Tag Archives: curry

Day 17 – Kedgeree

I bought food a while ago that was in the sale as I can’t pass up a bargain. One of these bargains was smoked haddock so the obvious next dish had to be Kedgeree. I was late home from work so I cheated a little and bought microwave rice.

According to Wikipedia Kedgeree is either from India then brought to the UK or from Scotland to India to the UK again. I always thought it was Scottish though.



Smoked Haddock

1 small Onion

1 Tsp Cumin

1 Tsp Tumeric

1 Tsp Ground chilli

1 Tsp Curry Powder

2 Tbsp Creme Fraiche

2 Eggs



In a small pan boil the eggs for 10mins. While they’re boiling, poach the haddock in a separate pan for a few minutes. Remove fish and allow to cool. Put fish water to one side.

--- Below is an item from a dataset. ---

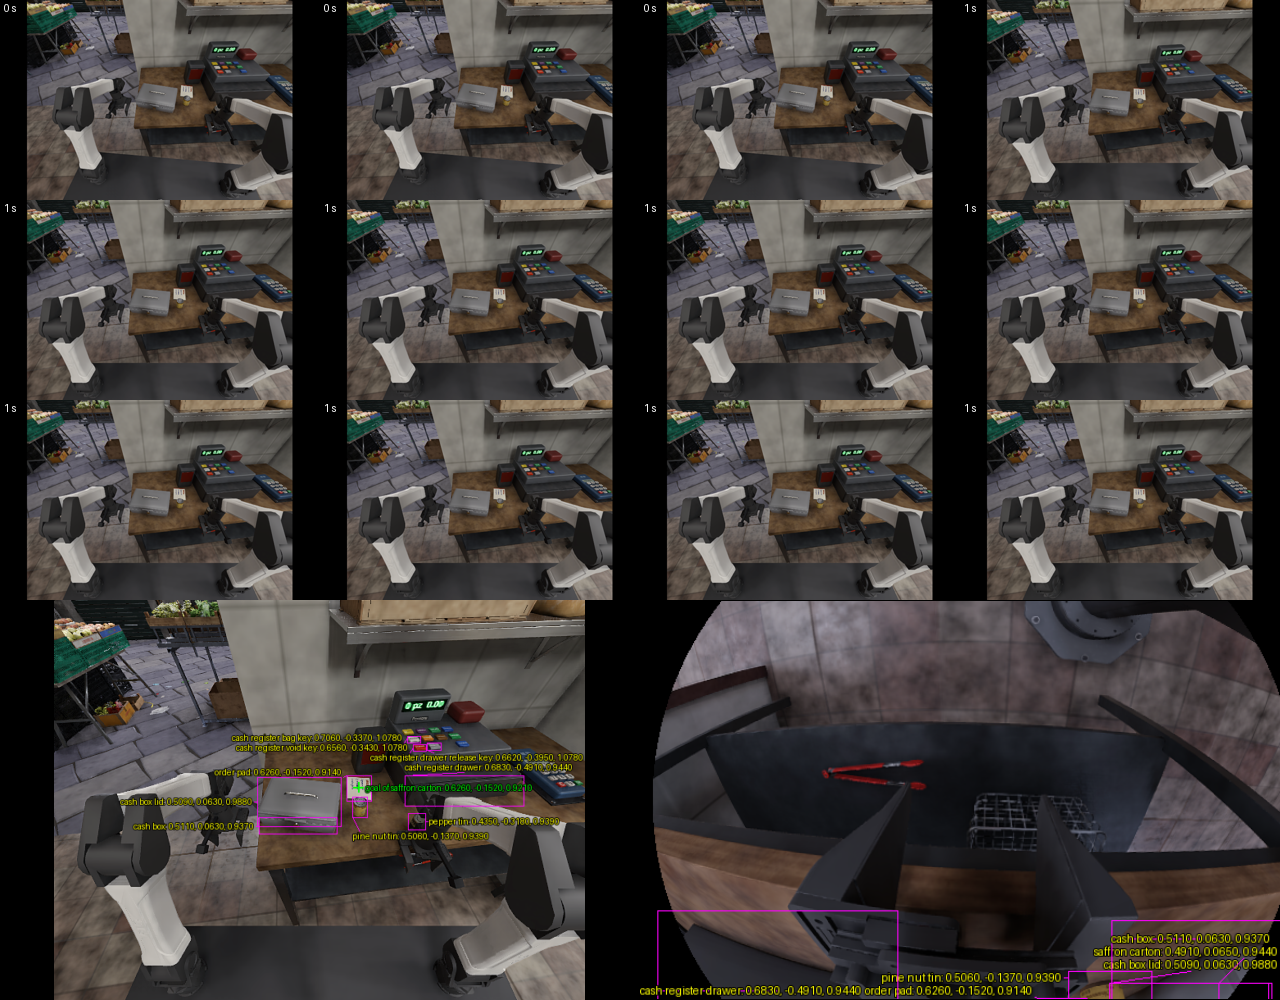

In a saucepan, add some butter and soften the onions. Stir in the chilli, tumeric, curry powder and cumin.


In one go add the flour and stir in. Remove from the heat before gradually adding the fish water. Stir constantly.


Flake in the fish straight in to the sauce and stir through gently so as not to break the fish up.


The recipe says to serve the fish ‘sauce’ over the rice but I’ve always had the rice mixed in.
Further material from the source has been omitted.